Barangkali, dari semua ancaman yang serius bagi mangrove adalah persepsi di kalangan masyarakat umum dan sebagian besar pegawai pemerintah yang menganggap mangrove merupakan sumberdaya yang kurang berguna yang hanya cocok untuk tempat pembuangan sampah atau dikonversikan untuk keperluan lain. Sebagian besar pendapat untuk mengkonversi mangrove berasal dari pemikiran bahwa lahan mangrove jauh lebih berguna bagi individu, perusahaan dan pemerintah daripada hanya sebagai lahan yang berfungsi secara ekologi. Apabila persepsi keliru tersebut tidak dikoreksi, maka masa depan mangrove Indonesia dan juga di dunia akan menjadi sangat suram.
Rekomendasi Pengelolaan Hutan Mangrove
Mangrove menggambarkan suatu sumber kekayaan dan keanekaragaman kehidupan. Pada suatu negara dimana tekanan penduduk dan ekonomi terhadap zona pantai cukup tinggi, seperti halnya Indonesia, hutan mangrove dikenal sebagai pelindung utama lingkungan pantai dan sumber ekonomi nasional yang sangat berharga.

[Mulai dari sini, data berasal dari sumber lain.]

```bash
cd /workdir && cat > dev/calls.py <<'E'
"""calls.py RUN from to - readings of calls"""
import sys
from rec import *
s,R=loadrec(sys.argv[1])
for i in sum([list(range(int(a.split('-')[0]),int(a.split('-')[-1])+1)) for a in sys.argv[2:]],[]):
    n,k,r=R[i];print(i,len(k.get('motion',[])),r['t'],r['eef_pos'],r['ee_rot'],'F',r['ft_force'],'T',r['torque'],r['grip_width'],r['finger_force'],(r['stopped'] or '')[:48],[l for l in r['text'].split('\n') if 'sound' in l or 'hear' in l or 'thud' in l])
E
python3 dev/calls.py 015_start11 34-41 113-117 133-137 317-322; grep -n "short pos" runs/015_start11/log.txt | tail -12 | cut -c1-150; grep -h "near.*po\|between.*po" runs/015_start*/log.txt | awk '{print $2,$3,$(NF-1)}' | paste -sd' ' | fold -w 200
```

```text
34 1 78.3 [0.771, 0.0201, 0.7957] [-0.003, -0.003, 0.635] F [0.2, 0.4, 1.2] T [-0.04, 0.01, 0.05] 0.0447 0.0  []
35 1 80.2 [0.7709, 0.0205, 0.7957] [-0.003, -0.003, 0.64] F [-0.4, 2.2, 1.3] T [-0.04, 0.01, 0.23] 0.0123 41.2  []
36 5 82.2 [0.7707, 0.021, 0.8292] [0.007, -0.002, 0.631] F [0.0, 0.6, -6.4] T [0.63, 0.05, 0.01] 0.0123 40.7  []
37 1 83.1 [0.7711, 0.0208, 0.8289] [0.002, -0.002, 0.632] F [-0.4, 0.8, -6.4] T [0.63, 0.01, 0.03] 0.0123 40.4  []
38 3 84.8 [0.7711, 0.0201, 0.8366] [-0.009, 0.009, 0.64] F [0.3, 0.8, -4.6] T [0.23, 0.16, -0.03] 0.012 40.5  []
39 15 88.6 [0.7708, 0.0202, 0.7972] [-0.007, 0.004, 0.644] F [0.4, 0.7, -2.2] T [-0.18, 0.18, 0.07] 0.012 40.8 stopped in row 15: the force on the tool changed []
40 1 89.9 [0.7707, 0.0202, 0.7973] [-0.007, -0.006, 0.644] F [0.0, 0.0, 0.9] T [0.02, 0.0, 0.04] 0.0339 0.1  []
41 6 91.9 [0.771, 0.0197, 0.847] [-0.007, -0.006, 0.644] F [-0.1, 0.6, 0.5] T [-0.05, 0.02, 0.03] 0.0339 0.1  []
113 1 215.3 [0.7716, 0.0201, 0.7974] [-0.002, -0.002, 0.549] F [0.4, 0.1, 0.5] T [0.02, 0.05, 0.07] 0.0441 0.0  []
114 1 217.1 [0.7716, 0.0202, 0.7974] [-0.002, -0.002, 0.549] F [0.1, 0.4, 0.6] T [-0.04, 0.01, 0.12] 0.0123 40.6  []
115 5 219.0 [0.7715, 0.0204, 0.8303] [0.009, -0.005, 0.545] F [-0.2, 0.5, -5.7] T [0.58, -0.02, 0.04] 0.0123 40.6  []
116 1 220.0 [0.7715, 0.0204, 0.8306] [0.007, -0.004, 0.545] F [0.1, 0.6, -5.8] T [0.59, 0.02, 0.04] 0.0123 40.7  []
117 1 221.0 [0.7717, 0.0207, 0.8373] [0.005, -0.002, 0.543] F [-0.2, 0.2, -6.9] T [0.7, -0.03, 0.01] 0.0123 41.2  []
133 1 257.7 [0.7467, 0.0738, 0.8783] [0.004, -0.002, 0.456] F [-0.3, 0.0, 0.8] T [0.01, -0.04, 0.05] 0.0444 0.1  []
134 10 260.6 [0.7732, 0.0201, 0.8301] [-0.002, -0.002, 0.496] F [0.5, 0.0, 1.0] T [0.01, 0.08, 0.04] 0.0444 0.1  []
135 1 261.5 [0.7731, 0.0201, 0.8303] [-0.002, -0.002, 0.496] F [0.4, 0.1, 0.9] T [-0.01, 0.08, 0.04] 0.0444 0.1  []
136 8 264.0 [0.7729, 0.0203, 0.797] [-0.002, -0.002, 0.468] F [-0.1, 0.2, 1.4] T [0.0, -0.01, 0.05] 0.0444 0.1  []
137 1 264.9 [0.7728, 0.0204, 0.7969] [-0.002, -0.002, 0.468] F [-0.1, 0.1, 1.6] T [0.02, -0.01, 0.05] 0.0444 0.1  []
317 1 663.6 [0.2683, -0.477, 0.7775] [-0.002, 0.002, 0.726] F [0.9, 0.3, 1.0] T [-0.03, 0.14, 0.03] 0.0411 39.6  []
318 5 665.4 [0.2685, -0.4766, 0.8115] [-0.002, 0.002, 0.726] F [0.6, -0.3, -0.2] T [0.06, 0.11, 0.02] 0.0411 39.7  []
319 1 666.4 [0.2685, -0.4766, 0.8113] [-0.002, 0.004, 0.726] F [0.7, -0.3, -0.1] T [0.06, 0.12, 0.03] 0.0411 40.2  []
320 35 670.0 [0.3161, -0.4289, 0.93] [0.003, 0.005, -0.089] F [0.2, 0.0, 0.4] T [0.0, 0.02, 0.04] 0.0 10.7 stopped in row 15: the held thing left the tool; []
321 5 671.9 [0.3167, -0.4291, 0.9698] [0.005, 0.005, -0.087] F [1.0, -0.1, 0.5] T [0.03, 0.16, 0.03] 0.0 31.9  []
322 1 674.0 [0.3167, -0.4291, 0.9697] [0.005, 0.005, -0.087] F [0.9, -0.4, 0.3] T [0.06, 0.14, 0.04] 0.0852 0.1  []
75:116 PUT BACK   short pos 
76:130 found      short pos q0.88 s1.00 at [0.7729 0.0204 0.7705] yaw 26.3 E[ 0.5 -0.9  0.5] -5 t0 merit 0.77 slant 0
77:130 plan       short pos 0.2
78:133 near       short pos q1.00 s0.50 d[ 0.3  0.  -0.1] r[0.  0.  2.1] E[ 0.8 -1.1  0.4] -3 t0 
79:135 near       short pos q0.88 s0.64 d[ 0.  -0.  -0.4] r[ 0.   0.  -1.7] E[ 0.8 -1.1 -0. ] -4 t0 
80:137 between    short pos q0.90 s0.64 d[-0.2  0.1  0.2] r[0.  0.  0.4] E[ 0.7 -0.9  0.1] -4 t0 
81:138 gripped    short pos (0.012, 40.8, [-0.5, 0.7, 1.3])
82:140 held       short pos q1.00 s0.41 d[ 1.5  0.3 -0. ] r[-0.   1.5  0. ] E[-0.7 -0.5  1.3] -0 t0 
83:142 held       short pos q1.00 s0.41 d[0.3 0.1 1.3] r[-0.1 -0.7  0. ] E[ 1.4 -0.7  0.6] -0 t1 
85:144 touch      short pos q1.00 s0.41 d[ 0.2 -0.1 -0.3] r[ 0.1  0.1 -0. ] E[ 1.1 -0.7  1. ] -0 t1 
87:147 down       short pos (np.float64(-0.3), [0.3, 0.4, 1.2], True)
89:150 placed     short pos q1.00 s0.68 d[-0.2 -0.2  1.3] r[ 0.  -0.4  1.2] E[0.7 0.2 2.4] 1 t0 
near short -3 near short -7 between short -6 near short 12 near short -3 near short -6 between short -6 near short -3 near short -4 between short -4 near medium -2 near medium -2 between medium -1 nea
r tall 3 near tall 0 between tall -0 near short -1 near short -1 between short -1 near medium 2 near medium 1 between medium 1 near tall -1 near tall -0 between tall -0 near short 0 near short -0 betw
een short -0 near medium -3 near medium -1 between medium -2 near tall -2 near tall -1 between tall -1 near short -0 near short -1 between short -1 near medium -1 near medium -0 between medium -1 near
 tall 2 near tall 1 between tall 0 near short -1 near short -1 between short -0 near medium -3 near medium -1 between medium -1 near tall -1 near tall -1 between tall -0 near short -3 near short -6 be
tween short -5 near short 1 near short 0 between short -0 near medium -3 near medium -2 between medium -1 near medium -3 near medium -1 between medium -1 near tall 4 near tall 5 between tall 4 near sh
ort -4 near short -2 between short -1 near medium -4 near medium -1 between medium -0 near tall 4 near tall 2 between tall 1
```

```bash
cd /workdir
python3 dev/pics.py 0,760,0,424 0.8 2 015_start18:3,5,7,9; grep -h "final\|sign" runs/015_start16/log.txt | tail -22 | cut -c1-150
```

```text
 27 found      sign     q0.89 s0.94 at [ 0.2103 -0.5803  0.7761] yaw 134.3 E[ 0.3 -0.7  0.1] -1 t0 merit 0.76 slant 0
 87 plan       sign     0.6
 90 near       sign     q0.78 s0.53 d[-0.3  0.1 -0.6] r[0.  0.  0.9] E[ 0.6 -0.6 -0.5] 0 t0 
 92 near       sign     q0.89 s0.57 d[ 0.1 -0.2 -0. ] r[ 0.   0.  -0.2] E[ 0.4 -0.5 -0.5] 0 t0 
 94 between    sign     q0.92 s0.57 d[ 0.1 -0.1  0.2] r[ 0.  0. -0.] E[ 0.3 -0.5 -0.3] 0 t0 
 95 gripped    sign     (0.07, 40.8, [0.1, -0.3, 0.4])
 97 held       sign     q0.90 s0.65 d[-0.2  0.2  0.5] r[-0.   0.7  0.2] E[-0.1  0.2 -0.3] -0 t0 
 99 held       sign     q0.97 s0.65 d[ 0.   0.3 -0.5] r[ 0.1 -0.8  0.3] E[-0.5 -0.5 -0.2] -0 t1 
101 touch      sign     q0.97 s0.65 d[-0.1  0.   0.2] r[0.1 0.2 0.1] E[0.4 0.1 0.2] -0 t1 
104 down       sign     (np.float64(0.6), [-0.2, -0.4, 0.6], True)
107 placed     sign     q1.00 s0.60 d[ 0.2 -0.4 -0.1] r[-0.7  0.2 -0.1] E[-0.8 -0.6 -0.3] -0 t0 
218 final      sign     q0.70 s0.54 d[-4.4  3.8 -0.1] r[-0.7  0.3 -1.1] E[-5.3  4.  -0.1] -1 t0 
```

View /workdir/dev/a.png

Pada umumnya ada keterbatasan pemahaman tentang nilai dan fungsi mangrove diantara penentu kebijakan dan masyarakat umumnya, dan akibatnya hutan mangrove seringkali dipandang sebagai areal-areal kritis/rusak serta tidak berharga, yang perlu dipakai untuk kegunaan pemanfatan lain yang produktif. Meskipun demikian, nilai hakiki ekosistem mangrove sangat besar dan hanya akan disadari ketika investasi besar diperlukan untuk melindungi pantai dan bangunan-bangunan treatment air, sehingga dilakukan upaya untuk merehabilitasi kembali fungsi alami hutan mangrove.

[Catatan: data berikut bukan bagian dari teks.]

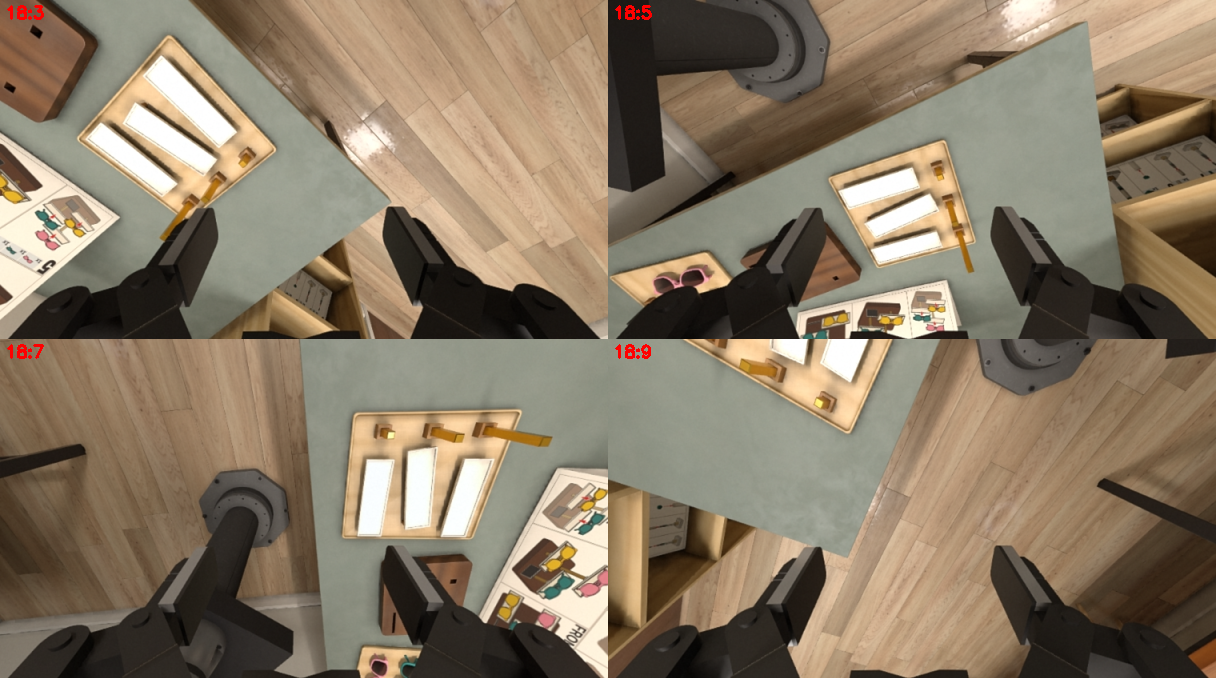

Pada dasarnya terdapat tiga pilihan untuk pengelolaan dan pengembangan mangrove: (1) Perlindungan ekosistem dalam bentuk aslinya; (2) Pemanfaatan ekosistem untuk menghasilkan berbagai produk dan jasa yang didasarkan pada prinsip kelestarian; (3) Pengubahan (atau perusakan) ekosistem alami, biasanya untuk suatu pemanfaatan tertentu.

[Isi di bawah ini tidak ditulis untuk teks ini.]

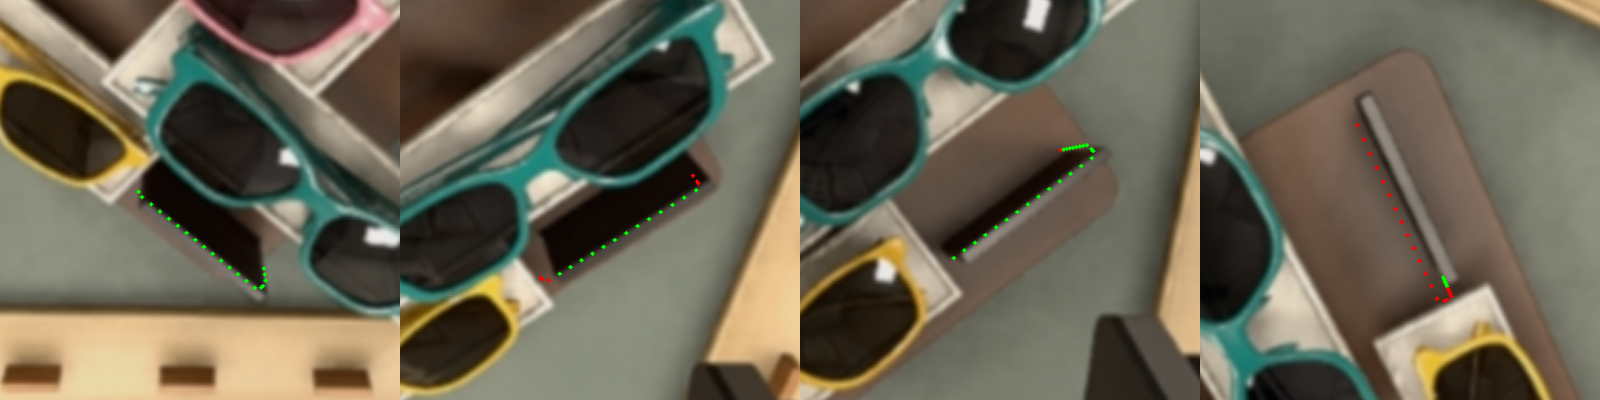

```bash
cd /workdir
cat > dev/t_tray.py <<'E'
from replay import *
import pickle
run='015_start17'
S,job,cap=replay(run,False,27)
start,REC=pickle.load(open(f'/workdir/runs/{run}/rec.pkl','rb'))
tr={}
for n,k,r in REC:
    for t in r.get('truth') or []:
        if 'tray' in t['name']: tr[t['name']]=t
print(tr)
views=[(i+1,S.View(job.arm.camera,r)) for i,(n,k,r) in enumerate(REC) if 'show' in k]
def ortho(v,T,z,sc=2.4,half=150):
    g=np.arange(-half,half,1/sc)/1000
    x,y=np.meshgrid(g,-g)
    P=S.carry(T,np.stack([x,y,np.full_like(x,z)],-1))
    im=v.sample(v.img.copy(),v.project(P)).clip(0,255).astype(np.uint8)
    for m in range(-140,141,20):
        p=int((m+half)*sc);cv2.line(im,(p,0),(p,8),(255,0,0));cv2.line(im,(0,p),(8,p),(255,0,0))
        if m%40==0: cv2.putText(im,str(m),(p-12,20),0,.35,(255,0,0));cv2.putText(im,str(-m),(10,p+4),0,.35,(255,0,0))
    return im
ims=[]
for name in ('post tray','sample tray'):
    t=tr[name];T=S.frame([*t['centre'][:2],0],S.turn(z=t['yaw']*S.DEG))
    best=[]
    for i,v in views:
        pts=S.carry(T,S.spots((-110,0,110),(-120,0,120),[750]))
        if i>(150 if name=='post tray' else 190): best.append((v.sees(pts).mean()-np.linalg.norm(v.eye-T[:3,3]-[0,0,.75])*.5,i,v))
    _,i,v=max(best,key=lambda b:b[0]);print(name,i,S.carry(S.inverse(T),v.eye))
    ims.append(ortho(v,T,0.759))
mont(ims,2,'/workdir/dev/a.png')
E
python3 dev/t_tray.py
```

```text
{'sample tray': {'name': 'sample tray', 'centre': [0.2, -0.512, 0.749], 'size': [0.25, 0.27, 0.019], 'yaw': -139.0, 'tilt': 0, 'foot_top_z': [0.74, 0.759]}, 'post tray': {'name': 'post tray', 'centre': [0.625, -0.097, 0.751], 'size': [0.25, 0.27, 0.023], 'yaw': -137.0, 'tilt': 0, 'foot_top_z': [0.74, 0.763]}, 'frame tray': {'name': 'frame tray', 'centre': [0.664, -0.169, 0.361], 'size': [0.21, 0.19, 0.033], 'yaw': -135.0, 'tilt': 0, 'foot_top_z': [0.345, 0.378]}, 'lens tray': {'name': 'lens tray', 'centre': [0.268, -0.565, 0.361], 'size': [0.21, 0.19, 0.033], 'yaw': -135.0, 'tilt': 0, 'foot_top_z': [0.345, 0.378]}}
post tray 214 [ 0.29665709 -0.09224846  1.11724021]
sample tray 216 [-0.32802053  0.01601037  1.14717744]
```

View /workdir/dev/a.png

Dalam kenyataannya, pertimbangan ekonomi dan ekologis tidak dapat dipisahkan dalam mengevaluasi berbagai alternatif pengelolaan mangrove. Pernyataan ini mencerminkan tumbuhnya apresiasi makna ekonomi ekosistem mangrove. Karenanya, konservasi dan pemanfaatan mangrove tergantung sepenuhnya pada perencanaan yang terintegrasi dengan mempertimbangkan kebutuhan ekosistem mangrove.
Usulan pengembangan dan kegiatan insidential yang mempengaruhi ekosistem mangrove hendaknya mencerminkan perencanaan dan pengelolaan sebagai berikut (Dahuri dkk., 1996):
• Peliharalah dasar dan karakter substrat hutan dan saluran-saluran air.
• Jaga kelangsungan pola-pola alamiah; skema aktivitas siklus pasang surut serta limpasan air tawar.
• Peliharalah pola-pola temporal dan spasial alami dari salinitas air permukaan dan air tanah.
• Peliharalah keseimbangan alamiah antara pertambahan tanah, erosi dan sedimentasi.
• Tetapkan batas maksimum untuk seluruh hasil panen yang dapat diproduksi.
• Pada daerah-daerah yang mungkin terkena tumpahan minyak dan bahan-bahan beracun lainnya, harus memiliki rencana penanggulangan.
• Hindarkan semua kegiatan yang mengakibatkan pengurangan (impound) areal mangrove.